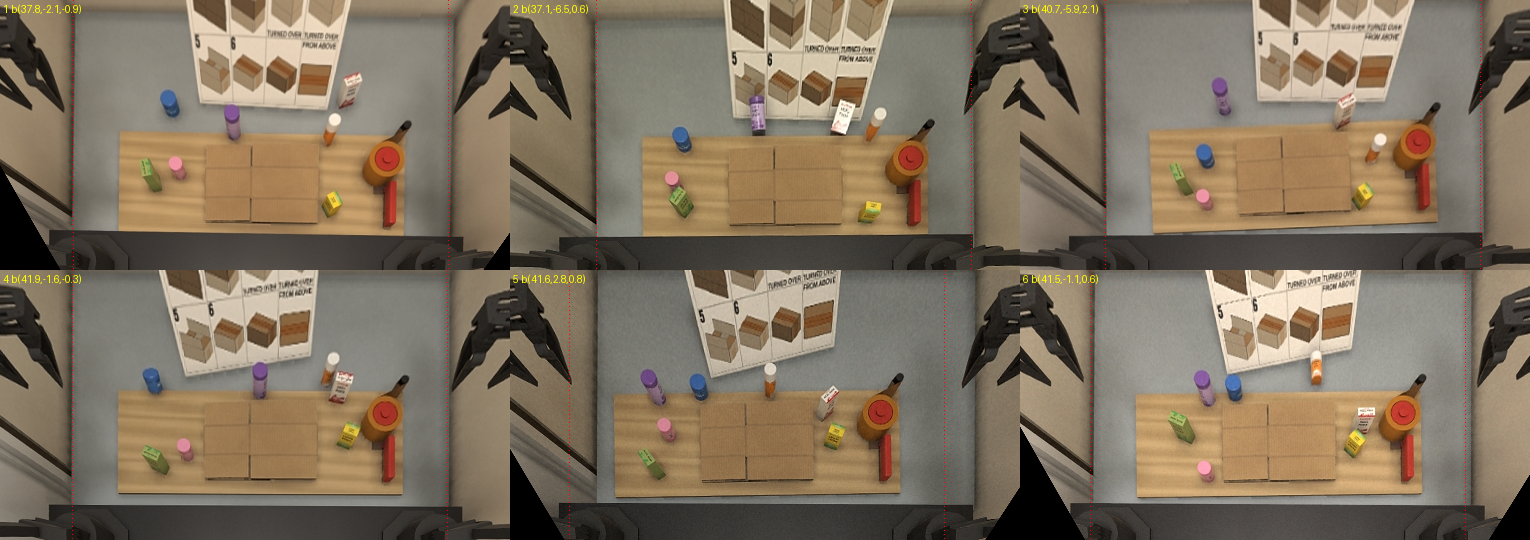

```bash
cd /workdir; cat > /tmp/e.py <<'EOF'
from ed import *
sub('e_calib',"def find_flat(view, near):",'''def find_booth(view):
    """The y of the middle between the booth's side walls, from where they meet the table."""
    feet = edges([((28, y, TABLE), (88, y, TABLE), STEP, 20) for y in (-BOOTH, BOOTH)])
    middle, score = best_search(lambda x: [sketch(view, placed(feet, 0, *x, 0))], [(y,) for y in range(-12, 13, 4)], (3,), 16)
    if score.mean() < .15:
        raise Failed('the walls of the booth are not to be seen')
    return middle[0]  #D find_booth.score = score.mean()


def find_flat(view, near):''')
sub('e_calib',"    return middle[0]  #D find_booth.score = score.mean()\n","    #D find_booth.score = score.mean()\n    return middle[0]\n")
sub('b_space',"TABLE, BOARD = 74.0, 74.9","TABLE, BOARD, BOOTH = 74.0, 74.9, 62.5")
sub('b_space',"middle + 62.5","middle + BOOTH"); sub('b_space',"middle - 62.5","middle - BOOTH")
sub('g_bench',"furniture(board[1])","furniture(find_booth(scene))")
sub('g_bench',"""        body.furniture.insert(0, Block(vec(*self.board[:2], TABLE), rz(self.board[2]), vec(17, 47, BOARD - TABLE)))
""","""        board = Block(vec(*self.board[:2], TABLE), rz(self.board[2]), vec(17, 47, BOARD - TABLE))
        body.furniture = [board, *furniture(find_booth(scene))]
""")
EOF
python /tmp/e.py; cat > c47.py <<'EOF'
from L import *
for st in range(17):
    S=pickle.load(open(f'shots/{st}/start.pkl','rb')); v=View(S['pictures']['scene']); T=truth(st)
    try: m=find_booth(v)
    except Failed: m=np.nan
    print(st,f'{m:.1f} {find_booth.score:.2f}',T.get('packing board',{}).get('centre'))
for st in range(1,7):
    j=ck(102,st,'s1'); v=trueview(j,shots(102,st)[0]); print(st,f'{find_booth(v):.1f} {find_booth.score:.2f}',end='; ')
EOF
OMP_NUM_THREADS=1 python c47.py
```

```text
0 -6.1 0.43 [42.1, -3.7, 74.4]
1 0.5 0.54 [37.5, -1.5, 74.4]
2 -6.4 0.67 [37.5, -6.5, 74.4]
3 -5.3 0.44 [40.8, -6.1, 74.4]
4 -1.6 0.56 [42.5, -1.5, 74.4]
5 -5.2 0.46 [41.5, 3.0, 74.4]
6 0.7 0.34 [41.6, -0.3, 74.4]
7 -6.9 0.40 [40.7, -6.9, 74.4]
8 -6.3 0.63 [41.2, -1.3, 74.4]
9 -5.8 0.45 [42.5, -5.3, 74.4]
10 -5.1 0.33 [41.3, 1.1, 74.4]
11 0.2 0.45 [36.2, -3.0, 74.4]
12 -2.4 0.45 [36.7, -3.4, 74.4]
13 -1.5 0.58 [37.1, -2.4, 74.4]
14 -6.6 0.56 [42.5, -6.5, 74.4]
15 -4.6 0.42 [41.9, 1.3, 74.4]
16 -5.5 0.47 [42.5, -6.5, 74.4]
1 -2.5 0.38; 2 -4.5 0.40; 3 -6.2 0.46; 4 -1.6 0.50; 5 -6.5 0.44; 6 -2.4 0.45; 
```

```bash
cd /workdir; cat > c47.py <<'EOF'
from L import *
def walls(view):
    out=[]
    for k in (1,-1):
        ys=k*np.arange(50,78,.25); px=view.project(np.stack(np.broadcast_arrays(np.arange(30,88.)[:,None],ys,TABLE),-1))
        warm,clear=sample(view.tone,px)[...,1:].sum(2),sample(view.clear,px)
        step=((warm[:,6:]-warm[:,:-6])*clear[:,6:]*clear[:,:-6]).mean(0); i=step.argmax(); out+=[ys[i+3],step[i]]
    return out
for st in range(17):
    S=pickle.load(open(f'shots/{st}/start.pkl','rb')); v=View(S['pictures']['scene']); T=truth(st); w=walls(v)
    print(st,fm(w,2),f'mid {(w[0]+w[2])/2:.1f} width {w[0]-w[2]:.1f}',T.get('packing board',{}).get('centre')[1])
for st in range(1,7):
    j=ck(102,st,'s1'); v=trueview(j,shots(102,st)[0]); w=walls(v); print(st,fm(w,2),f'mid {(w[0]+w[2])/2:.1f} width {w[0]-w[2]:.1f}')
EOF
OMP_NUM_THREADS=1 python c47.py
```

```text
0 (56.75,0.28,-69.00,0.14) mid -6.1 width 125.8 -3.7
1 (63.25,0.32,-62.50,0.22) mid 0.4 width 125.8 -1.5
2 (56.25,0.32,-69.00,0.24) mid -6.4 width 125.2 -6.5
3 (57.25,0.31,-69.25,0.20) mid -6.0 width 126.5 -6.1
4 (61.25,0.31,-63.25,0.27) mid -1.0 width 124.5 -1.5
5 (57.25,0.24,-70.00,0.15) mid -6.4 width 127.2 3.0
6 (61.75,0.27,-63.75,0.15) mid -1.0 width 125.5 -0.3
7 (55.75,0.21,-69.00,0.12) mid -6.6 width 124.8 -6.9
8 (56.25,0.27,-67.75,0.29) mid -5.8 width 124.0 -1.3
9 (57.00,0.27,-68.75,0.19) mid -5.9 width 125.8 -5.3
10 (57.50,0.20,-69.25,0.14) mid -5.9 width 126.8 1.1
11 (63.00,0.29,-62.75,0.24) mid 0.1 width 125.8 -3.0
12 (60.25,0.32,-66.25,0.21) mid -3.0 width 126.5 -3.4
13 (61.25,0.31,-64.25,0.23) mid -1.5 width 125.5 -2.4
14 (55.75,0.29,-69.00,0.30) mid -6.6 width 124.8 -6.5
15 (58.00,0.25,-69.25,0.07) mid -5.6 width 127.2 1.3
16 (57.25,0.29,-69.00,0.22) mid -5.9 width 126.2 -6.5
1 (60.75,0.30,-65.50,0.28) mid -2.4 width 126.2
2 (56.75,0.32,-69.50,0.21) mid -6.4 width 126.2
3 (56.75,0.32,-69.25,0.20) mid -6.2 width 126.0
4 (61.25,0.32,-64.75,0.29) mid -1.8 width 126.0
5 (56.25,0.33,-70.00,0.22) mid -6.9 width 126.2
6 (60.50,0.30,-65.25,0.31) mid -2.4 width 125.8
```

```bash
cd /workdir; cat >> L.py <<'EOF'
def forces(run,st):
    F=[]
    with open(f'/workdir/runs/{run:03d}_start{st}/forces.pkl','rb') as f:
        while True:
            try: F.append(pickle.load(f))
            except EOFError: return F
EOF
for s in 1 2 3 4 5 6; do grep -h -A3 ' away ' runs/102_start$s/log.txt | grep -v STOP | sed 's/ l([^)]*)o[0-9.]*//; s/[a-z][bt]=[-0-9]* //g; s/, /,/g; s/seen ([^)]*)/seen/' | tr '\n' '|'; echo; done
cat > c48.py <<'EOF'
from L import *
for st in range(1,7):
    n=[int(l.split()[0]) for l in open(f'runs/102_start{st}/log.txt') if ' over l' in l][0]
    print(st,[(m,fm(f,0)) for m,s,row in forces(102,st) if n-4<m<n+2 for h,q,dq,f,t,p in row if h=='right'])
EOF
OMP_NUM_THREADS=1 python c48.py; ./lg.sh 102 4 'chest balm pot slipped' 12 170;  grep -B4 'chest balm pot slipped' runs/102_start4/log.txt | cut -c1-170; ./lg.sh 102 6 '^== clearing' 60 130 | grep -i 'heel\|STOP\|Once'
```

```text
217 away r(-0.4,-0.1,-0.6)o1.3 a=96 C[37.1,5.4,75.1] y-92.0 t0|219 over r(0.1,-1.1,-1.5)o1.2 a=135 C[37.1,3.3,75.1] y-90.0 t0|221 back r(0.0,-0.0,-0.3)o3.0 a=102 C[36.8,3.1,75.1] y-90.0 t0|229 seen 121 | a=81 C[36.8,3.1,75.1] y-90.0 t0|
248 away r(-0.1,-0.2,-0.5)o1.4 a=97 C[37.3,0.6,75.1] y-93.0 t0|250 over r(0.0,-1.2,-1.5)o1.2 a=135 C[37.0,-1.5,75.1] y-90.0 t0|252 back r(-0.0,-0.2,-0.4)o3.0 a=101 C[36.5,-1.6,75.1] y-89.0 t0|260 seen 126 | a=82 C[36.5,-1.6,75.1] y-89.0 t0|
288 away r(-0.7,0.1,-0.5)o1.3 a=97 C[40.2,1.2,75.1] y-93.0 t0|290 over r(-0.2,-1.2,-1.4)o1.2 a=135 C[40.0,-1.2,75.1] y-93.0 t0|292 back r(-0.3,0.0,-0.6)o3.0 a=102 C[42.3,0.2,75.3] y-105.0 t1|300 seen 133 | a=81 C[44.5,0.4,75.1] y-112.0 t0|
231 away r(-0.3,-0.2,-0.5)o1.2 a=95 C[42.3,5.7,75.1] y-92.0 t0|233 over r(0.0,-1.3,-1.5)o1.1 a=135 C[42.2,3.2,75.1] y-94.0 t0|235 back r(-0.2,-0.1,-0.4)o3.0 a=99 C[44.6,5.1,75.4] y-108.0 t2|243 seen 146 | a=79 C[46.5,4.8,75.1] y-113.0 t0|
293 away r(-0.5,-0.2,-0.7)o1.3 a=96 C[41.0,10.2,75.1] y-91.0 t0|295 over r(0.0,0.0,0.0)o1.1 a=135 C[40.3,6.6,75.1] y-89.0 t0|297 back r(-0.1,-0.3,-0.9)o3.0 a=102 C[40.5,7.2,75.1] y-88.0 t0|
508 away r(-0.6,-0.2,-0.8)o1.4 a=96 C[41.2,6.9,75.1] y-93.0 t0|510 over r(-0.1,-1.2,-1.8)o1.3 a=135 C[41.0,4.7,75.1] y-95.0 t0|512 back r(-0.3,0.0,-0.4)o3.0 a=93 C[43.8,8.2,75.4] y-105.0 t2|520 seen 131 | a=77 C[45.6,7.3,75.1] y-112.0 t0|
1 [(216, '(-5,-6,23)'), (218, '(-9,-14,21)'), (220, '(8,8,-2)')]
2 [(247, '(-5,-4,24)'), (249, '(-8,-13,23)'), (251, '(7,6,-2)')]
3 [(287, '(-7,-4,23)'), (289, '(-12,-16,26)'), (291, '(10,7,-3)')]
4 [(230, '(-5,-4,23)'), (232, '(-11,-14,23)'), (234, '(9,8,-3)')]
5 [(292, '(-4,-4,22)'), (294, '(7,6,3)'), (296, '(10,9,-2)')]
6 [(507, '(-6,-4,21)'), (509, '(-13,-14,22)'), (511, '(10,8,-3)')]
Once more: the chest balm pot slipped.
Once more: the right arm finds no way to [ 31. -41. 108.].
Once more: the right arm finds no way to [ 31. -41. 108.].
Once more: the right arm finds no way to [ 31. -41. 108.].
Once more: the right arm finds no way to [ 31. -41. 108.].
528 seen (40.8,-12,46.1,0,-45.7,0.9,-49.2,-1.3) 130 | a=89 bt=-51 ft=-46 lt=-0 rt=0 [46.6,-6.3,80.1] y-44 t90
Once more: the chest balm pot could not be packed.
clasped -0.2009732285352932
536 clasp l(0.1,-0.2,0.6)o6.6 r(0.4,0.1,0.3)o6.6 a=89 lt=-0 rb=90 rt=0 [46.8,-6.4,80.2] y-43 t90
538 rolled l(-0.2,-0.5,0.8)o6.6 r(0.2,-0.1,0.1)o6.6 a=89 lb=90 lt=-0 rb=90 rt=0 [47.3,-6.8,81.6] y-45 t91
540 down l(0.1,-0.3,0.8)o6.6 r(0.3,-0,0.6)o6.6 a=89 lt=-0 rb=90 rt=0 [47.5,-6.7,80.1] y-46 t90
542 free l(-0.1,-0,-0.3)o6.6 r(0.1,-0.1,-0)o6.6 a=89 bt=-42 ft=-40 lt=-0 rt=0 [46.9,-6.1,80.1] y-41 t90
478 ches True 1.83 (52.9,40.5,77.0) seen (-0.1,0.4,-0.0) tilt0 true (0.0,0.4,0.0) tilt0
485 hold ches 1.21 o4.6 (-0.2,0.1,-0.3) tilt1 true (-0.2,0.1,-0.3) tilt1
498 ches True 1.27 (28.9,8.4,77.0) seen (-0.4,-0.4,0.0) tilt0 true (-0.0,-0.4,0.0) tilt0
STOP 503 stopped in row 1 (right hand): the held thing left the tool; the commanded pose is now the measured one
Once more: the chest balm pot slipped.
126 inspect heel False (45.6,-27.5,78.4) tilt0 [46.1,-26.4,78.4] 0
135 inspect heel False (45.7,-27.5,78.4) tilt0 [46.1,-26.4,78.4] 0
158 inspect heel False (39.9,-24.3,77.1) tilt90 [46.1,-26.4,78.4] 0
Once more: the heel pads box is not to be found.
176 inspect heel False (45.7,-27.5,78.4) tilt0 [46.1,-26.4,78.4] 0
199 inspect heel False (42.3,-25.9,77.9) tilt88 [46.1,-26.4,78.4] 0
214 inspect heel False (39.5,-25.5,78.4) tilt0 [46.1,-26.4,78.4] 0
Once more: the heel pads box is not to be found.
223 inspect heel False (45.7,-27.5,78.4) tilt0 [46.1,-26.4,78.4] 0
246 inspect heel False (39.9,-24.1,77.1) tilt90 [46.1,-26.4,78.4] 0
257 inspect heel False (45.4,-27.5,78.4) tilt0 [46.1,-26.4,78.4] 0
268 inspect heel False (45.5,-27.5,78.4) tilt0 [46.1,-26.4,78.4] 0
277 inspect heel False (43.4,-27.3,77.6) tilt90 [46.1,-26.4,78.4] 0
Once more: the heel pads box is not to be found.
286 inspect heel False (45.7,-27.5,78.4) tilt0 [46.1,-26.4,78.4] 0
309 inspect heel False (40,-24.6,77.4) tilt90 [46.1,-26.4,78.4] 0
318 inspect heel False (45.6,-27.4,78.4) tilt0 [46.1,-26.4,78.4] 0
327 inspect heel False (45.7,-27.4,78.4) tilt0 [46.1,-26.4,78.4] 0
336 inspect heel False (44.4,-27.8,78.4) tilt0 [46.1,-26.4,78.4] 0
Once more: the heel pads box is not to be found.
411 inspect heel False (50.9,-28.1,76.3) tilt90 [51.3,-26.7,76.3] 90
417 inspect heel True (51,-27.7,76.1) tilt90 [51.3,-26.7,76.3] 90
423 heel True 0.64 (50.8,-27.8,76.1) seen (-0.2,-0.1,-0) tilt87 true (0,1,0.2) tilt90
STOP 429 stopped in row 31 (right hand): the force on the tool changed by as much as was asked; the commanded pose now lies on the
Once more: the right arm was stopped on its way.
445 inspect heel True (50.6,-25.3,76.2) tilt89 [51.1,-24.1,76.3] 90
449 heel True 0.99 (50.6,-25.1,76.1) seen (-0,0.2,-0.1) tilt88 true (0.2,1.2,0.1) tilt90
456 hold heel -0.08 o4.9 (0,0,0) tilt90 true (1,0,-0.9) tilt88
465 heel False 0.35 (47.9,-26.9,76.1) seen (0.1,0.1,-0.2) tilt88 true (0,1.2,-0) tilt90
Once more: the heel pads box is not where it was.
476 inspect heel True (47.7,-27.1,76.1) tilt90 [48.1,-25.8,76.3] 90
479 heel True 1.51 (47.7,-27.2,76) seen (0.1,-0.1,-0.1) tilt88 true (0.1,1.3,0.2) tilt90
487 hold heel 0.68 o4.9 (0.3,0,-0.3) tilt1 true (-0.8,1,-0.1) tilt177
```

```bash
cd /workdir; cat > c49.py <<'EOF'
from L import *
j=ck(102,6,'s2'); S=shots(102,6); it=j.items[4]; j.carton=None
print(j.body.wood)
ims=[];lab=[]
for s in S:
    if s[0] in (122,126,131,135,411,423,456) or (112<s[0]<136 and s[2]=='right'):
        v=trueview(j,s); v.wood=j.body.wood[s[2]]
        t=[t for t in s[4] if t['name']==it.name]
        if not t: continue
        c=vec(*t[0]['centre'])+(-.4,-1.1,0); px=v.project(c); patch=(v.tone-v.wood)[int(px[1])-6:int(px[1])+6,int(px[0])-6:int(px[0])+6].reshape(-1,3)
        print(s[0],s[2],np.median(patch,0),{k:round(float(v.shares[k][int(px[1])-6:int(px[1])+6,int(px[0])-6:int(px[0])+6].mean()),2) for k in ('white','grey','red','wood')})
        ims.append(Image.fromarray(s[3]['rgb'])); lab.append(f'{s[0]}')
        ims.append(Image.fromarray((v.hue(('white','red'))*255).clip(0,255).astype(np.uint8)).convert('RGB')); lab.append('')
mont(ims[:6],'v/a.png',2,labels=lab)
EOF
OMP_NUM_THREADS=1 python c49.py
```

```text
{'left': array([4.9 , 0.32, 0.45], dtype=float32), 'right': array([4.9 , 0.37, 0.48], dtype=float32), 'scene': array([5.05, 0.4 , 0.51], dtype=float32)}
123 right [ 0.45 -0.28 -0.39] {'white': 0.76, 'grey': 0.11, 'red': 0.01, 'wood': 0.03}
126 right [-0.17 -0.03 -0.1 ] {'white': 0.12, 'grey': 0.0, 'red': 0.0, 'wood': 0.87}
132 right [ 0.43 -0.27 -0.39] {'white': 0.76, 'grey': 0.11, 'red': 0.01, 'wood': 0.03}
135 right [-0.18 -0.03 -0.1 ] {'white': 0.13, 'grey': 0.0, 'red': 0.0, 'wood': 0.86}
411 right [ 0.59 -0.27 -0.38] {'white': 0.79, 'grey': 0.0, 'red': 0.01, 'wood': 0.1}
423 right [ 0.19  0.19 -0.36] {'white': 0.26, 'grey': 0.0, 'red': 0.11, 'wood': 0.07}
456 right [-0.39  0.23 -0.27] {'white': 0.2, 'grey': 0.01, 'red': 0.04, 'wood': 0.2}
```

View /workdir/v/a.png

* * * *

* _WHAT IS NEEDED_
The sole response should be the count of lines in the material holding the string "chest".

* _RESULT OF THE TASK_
4